Experimental DNA test helps diagnose Cottage Grove teen
Next-generation genomic sequencing tests for viruses, bacteria, fungi
COTTAGE GROVE, Wis. — This spring Cottage Grove teenager Joshua Osborn will most likely be found on his trampoline, which is a welcome change from last summer when the 15-year-old was hospitalized and in a coma.
“I don’t really remember much about being in the hospital,” said Osborn when asked about his stay.
As a child, Osborn was diagnosed with severe combined immunodeficiency, the same disease made famous by the movie “Bubble Boy,” but the fevers and headaches he experienced were from something else.
“I just wouldn’t be able to focus or concentrate even if I wanted to. I just wanted to stay in one room where it was dark,” said Osborn of his headaches.
The symptoms began last April and they only got worse. Osborn made a couple trips to the hospital, each time he showed improvement and was cleared to go home, but the fevers and headaches persisted. By July, doctors said it had been going on for too long and Osborn had to be hospitalized.
Osborn reached a point where he was put in an induced coma to prevent brain damage from seizures.
He had meningitis and encephalitis, but no one knew why.
“They tested for everything they knew. They tested for viruses and bacteria and ultimately he had a brain scan and two or three spinal taps,” Osborn’s dad Clark said. “We just knew without a shadow of a doubt that they were doing all that they could so we just had to trust God and wait.”
Osborn’s physician Dr. Jim Gern, an immunologist at UW Health, contacted researchers at University of California San Francisco. Gern connected with Dr. Charles Chiu, a professor of laboratory medicine and creator of an experimental DNA test that would give the Osborns an answer.
The family was guardedly optimistic.
“We knew that we had an urgency, that we had to act since he was critically ill at the time,” Chiu said.
Chiu wrote the code for what has been called the next generation of genomic sequencing, a way to test for viruses, bacteria and fungi quickly.
Using Osborn’s DNA, Chiu’s team tested for 10 million sequences and found the root of illness.
In less than two hours the sequencing showed leptospirosis, a bacterial infection, was what caused Osborn to become critically ill.
Chiu said it felt good to call his counterparts in Wisconsin with an answer. Osborn was treated with penicillin and his health improved over a couple of days. He left the hospital in September 2013.

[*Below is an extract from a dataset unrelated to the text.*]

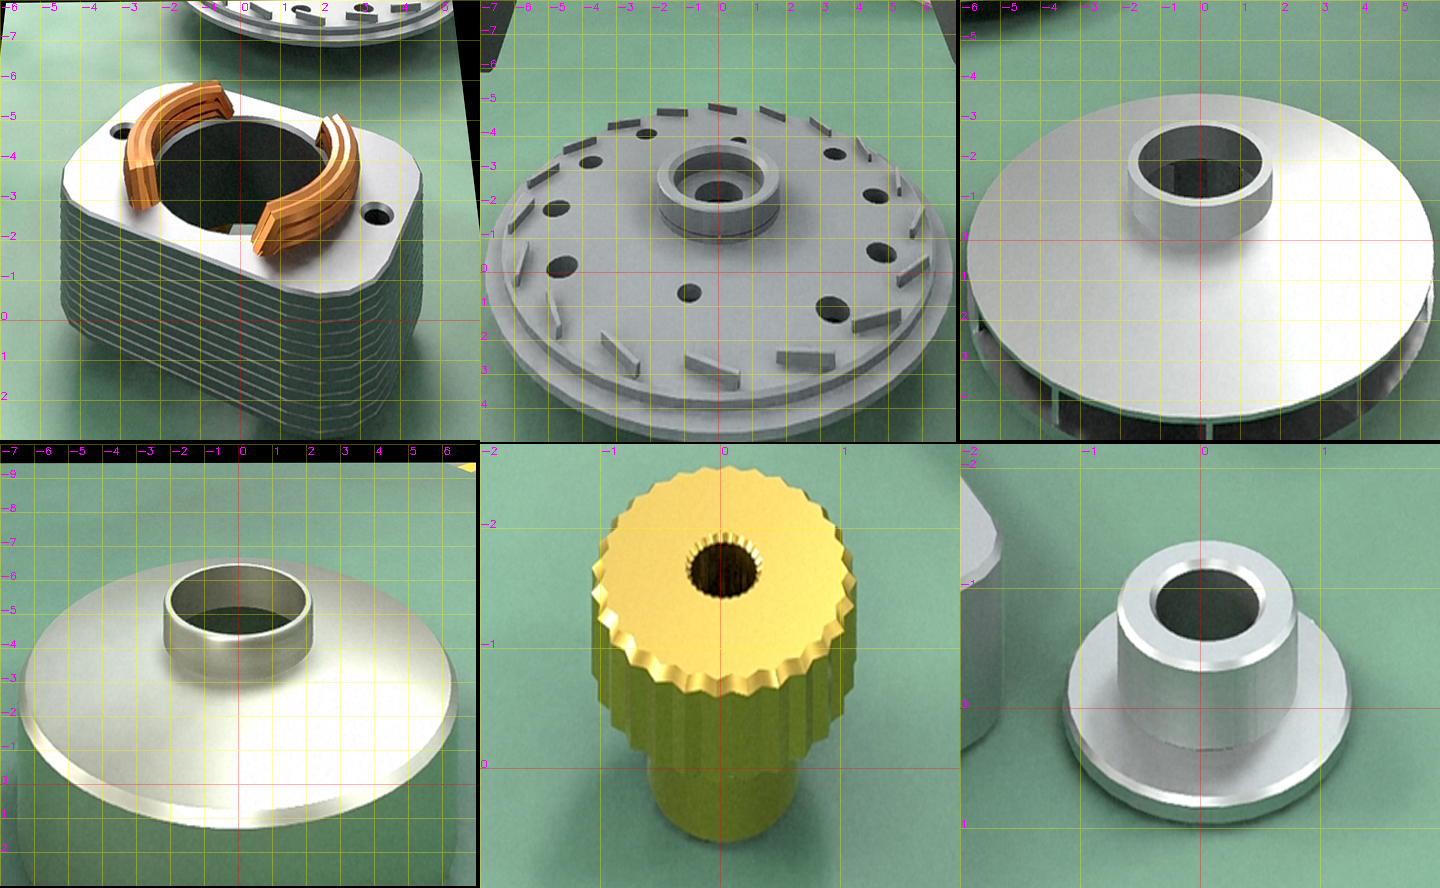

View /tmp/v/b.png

“The ability to take your research and translate to care of patients, there probably isn’t a kind of better feeling in the world,” Chiu said.
Osborn has been trying to catch up with schoolwork from home and still suffers from mild and infrequent seizures, but his father said there is no evidence of the leptospirosis.
“All I can tell you is I’m happy to be alive. I have dreams and I’m looking forward to accomplishing them,” said Osborn, who dreams of being a singer or working in film.
The DNA test Chiu wrote is experimental. He has made the code for the test available for public use because he believes it could benefit humanity.